MSF prépare une intervention d’ampleur face à l’épidémie d’Ebola dans la province d’Ituri (MSF)

BRUXELLES – Suite à la déclaration officielle d’une épidémie de maladie à virus Ebola par le ministère de la Santé de la République démocratique du Congo le 15 mai, Médecins Sans Frontières (MSF) se prépare à intensifier rapidement sa réponse médicale dans la province de l’Ituri, au nord-est du pays.

Au cours du week-end des 9 et 10 mai, MSF a reçu des alertes signalant une augmentation du nombre de décès dus à une fièvre hémorragique virale présumée dans la zone de santé de Mongwalu, située au nord-ouest de Bunia, capitale de la province de l’Ituri. En collaboration avec le ministère de la Santé, une équipe s’est rendue sur place pour évaluer la situation et a constaté que 55 personnes étaient décédées depuis début avril. MSF a également reçu des rapports indiquant que des cas avaient été identifiés dans les zones de santé de Bunia et de Rwampara.

Selon les autorités congolaises, un total de 246 cas suspects et plus de 80 décès ont été signalés dans ces trois zones de santé. Cette épidémie est causée par le virus Ebola de souche Bundibugyo. Cette souche se distingue de la souche Zaire, plus courante, par l’absence de vaccin et de traitement approuvés.

Le 15 mai, les autorités sanitaires de l’Ouganda voisin ont également confirmé un cas de maladie à virus Ebola de souche Bundibugyo chez un homme congolais de 59 ans, décédé le 14 mai. MSF a informé le ministère ougandais de la Santé de sa disponibilité pour soutenir la réponse des autorités de santé publique.

« Le nombre de cas et de décès observés en si peu de temps, combiné à la propagation dans plusieurs zones de santé de la province et désormais au-delà des frontières du pays, est extrêmement préoccupant”, déclare Trish Newport, responsable des programmes d’urgence chez MSF. “En Ituri, de nombreuses personnes ont déjà des difficultés à accéder aux soins de santé et vivent dans un contexte d’insécurité persistante, ce qui rend une action rapide essentielle pour éviter une aggravation de l’épidémie.”

MSF dispose actuellement d’équipes dans les zones touchées de l’Ituri pour évaluer les besoins médicaux et travaille en étroite coordination avec les autorités sanitaires congolaises.

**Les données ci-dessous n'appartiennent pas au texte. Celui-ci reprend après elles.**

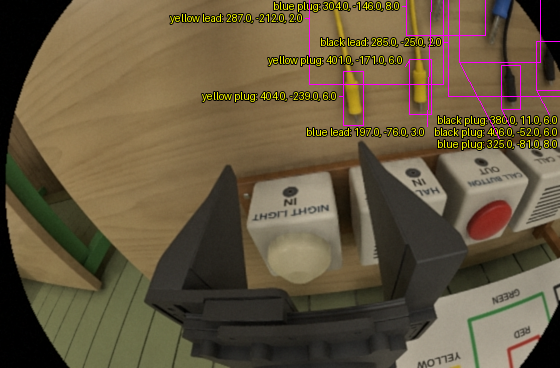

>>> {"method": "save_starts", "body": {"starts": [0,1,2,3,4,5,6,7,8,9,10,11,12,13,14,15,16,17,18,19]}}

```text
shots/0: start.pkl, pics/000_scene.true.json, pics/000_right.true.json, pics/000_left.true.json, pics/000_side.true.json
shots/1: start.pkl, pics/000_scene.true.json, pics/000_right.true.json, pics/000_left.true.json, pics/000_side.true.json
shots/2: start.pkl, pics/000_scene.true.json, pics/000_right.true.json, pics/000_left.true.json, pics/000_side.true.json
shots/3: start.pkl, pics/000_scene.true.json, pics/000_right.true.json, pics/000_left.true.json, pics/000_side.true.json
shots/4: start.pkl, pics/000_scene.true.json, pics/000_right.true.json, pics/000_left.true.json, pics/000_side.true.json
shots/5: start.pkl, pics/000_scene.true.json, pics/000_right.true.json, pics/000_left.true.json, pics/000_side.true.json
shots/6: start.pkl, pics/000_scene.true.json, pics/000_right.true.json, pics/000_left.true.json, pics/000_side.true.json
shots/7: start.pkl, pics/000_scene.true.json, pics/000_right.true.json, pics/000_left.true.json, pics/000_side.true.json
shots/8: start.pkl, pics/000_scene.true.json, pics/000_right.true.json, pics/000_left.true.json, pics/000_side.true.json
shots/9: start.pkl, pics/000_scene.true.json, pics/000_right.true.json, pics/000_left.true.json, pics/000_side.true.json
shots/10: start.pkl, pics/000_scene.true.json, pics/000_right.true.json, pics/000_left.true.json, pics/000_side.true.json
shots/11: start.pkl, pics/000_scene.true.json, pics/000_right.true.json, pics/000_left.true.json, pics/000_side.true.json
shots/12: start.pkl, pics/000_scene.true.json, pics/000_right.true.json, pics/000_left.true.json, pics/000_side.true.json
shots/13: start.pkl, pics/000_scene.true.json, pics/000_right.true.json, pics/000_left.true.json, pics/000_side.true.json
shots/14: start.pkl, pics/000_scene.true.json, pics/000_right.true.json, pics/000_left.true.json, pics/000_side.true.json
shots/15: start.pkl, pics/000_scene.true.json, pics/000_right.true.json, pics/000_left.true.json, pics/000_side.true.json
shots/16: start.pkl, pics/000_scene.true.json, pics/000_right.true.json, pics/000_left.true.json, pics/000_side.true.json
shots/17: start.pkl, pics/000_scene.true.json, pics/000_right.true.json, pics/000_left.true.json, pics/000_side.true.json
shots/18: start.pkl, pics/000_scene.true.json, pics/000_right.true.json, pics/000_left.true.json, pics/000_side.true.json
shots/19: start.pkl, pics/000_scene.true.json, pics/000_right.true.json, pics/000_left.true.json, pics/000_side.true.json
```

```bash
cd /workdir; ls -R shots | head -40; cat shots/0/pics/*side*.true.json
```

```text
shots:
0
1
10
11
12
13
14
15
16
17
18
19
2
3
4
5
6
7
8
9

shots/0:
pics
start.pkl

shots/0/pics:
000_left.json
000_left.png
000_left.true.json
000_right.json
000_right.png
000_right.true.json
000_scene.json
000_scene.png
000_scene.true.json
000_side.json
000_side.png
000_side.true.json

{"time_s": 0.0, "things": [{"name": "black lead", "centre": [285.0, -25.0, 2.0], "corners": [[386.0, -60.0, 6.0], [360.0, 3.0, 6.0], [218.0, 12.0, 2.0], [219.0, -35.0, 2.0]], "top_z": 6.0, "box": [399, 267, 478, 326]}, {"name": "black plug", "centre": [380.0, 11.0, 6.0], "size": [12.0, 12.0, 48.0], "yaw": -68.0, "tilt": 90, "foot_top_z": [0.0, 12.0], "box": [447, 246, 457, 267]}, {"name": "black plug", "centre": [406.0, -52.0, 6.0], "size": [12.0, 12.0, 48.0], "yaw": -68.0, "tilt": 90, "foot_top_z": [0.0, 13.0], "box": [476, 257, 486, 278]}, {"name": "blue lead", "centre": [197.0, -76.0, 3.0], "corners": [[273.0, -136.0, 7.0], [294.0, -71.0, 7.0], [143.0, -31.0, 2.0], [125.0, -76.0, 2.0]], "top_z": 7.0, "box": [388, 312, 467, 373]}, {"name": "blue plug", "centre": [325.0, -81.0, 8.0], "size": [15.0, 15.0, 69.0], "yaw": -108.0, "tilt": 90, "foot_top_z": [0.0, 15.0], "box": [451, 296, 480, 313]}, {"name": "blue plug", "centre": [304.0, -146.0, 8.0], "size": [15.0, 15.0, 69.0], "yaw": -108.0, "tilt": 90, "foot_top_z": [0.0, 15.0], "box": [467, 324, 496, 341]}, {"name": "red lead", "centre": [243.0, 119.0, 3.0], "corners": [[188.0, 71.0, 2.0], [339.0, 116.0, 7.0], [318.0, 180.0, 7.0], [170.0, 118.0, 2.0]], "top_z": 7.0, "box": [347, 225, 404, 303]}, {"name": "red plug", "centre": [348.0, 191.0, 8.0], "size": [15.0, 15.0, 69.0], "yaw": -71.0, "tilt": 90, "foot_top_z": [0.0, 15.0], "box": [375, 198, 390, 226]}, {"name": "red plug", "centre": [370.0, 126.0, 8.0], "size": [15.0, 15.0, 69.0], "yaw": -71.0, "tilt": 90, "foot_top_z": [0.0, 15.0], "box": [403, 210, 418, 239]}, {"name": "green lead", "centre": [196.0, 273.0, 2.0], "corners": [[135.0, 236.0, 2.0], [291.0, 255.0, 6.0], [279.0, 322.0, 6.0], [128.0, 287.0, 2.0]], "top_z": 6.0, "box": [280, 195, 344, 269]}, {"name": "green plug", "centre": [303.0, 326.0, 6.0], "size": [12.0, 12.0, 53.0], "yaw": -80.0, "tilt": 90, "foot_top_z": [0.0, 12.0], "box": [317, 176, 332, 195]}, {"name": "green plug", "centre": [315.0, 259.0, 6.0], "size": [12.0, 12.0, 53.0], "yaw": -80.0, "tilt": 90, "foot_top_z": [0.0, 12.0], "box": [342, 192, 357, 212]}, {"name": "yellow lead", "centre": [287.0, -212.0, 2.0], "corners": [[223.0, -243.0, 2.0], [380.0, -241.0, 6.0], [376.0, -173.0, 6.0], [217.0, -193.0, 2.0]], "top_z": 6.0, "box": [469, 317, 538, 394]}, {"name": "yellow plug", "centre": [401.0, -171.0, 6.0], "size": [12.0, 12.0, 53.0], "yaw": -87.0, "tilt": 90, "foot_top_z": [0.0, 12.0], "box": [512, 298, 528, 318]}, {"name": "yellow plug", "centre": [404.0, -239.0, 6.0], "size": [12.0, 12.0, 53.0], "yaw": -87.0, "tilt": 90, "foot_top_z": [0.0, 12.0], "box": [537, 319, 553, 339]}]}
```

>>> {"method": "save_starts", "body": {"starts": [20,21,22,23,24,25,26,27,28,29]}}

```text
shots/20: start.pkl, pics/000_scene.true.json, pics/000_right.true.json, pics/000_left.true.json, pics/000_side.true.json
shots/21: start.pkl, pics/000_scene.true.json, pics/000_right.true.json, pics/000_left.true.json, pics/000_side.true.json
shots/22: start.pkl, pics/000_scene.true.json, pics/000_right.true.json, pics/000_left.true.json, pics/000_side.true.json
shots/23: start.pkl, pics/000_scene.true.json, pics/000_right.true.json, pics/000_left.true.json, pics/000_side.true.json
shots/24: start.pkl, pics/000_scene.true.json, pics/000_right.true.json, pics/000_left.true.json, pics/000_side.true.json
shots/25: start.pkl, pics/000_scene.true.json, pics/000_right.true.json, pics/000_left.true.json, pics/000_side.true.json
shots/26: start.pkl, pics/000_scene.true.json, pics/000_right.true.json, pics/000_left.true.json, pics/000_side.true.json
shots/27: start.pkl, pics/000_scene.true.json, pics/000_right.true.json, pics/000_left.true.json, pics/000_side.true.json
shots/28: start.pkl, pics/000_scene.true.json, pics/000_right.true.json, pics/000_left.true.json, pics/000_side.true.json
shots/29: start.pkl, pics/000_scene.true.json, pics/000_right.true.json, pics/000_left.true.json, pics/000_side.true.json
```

Dans la clinique Salama de MSF à Bunia, trois cas suspects ont été identifiés et sont désormais isolés.

MSF mobilise également des équipes supplémentaires composées de personnel médical, logistique et de soutien expérimenté dans la gestion des fièvres hémorragiques virales, ainsi que des fournitures essentielles, afin de lancer une réponse à grande échelle dans les plus brefs délais. MSF veillera également à mettre en place des mesures de prévention strictes dans ses projets existants afin de protéger son personnel, ses patients et leur accès aux soins.

Le taux de létalité estimé pour la souche Bundibugyo se situe entre 25 et 40 %. Il s’agit de la troisième épidémie impliquant cette souche, après celles survenues en Ouganda en 2007-2008 et en RDC en 2012. Ebola est une fièvre hémorragique virale infectieuse, transmise à l’homme par contact direct avec le sang, les sécrétions, les organes ou d’autres liquides biologiques d’animaux infectés. La transmission interhumaine se fait par contact étroit avec les liquides biologiques des personnes infectées.

MSF est intervenue lors de plusieurs épidémies d’Ebola en RDC au cours des dernières années. Cette épidémie est la dix-septième dans le pays depuis la découverte du premier cas en 1976.